O anúncio do encerramento das linhas de produção na Ford não chegou a ser uma surpresa para quem trabalhava na fábrica de Taubaté, no interior de São Paulo. Trabalhadores sabiam que a fábrica enfrentava dificuldades, evidenciadas pelos sucessivos cortes e PDVs (planos de demissão voluntária).

Na sexta-feira (8), colegas comentavam da possibilidade de haver um lay-off (tipo de afastamento remunerado de até quatro meses), conta Cosmerita Santos Costa, 45. Aquele foi o último dia em que ela trabalhou na linha de transmissões da fábrica, que também produz motores.

“Quando um amigo me ligou, pensei que fosse o lay-off, mas era bem pior”, afirma. Ela diz ter pensado na filha quando que as operações seriam encerradas. “Tenho plano de saúde e escola particular. Acho que a escola vou ter que cortar”.

No setor em que trabalhava, medindo e testando câmbios, 2.000 peças chegaram a ser produzidas por dia. Nos últimos meses, não passavam de 700. Há pouco mais de dois anos, a fábrica da Ford em Taubaté tinha 1.300 funcionários. Hoje, os 830 restantes se preparam para a despedida.

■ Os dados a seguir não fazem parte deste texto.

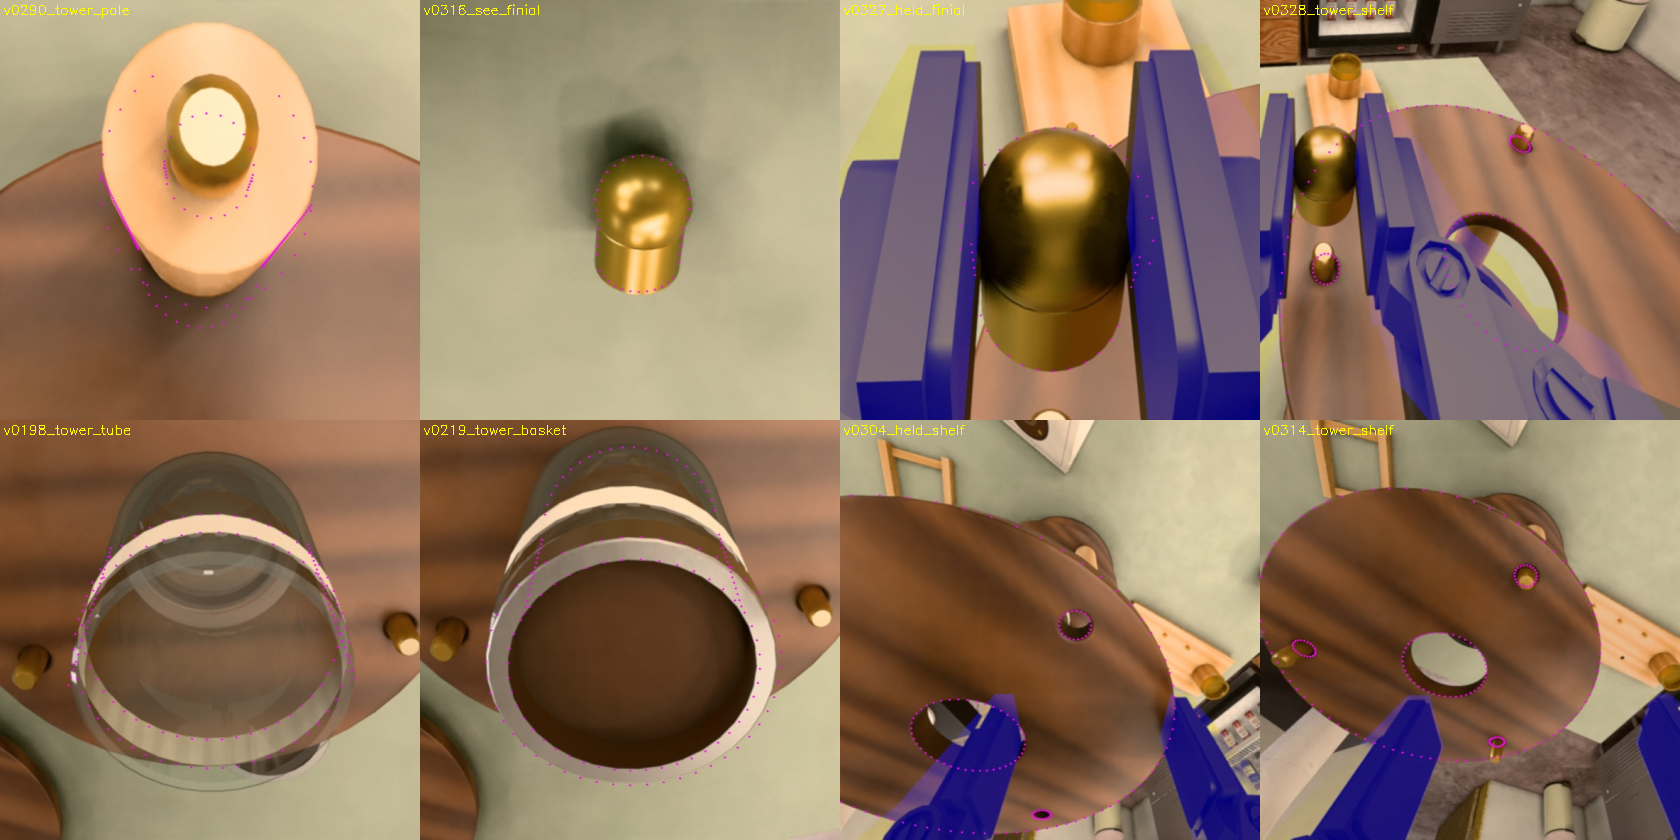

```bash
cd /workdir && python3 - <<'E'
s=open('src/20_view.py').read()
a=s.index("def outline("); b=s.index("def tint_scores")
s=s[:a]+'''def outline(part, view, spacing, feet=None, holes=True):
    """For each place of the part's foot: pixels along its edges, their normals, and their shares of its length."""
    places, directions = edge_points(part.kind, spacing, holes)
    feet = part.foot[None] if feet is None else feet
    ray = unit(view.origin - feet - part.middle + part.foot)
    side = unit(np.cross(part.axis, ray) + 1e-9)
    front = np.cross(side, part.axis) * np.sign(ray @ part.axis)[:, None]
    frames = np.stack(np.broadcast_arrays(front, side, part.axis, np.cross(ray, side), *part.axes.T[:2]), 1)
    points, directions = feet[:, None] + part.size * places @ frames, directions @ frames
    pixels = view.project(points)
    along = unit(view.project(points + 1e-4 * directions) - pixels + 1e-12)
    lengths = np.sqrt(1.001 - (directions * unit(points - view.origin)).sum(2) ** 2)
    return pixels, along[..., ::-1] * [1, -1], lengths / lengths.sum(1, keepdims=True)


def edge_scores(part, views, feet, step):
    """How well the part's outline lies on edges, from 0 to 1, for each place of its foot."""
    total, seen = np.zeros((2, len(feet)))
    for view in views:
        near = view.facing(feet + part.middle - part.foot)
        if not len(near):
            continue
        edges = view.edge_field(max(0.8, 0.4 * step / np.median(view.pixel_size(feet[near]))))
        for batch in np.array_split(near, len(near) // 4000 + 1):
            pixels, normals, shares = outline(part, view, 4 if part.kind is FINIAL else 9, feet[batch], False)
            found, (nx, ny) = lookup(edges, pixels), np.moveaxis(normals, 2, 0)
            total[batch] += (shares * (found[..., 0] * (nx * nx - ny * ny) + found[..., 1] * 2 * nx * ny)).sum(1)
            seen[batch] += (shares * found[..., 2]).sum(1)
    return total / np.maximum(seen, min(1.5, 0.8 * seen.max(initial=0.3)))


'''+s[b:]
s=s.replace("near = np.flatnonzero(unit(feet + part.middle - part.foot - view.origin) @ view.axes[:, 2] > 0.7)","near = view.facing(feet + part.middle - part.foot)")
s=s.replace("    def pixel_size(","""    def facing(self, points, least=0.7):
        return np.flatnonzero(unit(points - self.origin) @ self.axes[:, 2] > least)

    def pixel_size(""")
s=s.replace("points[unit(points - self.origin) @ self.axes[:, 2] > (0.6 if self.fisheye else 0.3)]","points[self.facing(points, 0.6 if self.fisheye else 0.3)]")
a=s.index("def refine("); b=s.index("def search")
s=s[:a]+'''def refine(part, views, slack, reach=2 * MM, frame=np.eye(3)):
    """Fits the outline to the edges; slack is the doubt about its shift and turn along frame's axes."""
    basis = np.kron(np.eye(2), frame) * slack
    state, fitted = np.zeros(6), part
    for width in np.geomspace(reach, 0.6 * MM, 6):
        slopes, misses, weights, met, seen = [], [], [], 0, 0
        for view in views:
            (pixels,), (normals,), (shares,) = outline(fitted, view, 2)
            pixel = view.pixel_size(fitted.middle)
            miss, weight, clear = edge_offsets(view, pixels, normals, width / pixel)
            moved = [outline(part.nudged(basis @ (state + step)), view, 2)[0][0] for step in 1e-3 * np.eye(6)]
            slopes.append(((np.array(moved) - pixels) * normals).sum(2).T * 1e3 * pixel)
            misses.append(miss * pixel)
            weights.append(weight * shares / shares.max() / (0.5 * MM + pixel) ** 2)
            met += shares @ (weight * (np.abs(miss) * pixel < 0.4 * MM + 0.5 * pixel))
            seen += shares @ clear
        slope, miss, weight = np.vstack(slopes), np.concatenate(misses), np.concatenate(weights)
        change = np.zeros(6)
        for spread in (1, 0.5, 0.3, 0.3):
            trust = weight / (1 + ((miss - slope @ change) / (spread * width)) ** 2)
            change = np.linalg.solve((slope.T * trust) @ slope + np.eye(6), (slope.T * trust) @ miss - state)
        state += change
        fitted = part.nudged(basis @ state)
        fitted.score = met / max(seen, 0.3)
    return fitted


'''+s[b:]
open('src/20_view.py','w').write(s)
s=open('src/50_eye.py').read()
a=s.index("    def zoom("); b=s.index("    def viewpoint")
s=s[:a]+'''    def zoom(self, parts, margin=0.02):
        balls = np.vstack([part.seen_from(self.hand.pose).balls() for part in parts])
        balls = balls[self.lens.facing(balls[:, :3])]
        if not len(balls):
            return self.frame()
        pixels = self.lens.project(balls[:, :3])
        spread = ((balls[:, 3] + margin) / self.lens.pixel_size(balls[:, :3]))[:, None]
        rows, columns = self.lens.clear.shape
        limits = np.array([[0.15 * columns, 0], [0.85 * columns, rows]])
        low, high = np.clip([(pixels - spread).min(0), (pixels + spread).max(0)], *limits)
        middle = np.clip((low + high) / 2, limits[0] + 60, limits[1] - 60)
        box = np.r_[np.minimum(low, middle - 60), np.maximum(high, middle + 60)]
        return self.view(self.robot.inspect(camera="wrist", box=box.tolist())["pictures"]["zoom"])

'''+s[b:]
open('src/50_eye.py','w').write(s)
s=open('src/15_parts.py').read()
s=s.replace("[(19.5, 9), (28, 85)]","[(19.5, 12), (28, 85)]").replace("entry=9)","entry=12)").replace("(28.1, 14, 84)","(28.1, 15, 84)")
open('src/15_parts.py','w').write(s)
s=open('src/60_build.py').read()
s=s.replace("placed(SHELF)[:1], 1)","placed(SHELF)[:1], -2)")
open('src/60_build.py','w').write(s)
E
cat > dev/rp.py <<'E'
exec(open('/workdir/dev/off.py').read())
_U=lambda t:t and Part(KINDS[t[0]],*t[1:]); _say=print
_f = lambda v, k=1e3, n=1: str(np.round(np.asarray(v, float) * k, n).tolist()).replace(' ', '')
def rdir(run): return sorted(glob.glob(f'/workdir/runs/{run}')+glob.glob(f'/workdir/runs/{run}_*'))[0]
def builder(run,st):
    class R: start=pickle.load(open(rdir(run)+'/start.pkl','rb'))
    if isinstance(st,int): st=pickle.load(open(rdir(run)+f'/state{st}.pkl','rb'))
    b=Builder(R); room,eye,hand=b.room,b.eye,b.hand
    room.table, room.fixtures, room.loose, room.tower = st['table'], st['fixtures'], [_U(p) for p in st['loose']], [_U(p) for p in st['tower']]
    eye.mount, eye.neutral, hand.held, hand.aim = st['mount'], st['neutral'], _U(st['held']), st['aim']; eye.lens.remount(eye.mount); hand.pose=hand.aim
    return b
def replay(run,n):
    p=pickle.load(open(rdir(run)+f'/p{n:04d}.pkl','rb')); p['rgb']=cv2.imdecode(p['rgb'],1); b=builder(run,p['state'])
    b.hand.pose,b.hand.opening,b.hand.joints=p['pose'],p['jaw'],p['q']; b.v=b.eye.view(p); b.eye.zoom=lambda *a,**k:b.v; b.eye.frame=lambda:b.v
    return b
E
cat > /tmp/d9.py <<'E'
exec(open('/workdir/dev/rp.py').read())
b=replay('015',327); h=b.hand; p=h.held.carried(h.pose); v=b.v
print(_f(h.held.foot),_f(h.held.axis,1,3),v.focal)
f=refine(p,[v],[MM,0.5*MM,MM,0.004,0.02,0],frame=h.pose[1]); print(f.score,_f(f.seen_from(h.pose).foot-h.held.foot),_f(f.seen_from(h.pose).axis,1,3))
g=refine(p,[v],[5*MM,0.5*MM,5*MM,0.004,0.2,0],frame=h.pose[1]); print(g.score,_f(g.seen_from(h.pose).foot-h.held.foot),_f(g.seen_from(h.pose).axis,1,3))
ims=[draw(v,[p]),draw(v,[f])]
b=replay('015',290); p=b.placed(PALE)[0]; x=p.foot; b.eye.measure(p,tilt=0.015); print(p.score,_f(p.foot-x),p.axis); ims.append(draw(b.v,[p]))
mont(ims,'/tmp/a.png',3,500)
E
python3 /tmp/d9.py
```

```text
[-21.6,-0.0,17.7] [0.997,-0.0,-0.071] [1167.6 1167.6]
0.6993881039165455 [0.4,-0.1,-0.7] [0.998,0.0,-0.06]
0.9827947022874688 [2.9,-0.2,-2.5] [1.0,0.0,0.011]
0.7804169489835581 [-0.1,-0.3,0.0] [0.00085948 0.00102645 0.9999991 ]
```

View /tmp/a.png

“Para quem tinha o sonho de trabalhar aqui é complicado, né? Do dia para noite acaba tudo”, conta Jorcilene da Silva Moreira, 38.

Assim como Cosmerita e Jorcilene, a maioria dos metalúrgicos da Ford em Taubaté não estava na fábrica quando a direção comunicou a decisão de deixar de produzir veículos no Brasil. A segunda-feira era “LR”, sigla para licença-remunerada, depois prorrogada até quarta-feira (13).

O clima entre funcionários um dia após o anúncio era o de ter havido traição, principalmente porque um acordo assinado no ano passado previa estabilidade no emprego até 31 de dezembro deste ano.

Na crise, sindicato e empresa firmaram um acordo coletivo congelando promoções e PLRs (Participação nos Lucros e Resultados), e um PDV. “Abrimos mão de direitos para que essa fábrica continuasse aqui”, diz o dirigente sindical Sidivaldo Borges.

Não foram estipuladas indenizações para demissões realizadas antes disso.

“Fechamos que não haveria demissão”, diz o presidente do Sindicato dos Metalúrgicos de Taubaté, Claudio Batista, o Claudião.

Líder de processo na linha de motores, Mario Rodolfo Santana já ia para 11 anos de Ford. “A gente não esperava que fosse feito assim. É uma trairagem sem tamanho”, diz. Para ele, o fechamento da fábrica marca o fim de uma era de bons empregos e bons salários.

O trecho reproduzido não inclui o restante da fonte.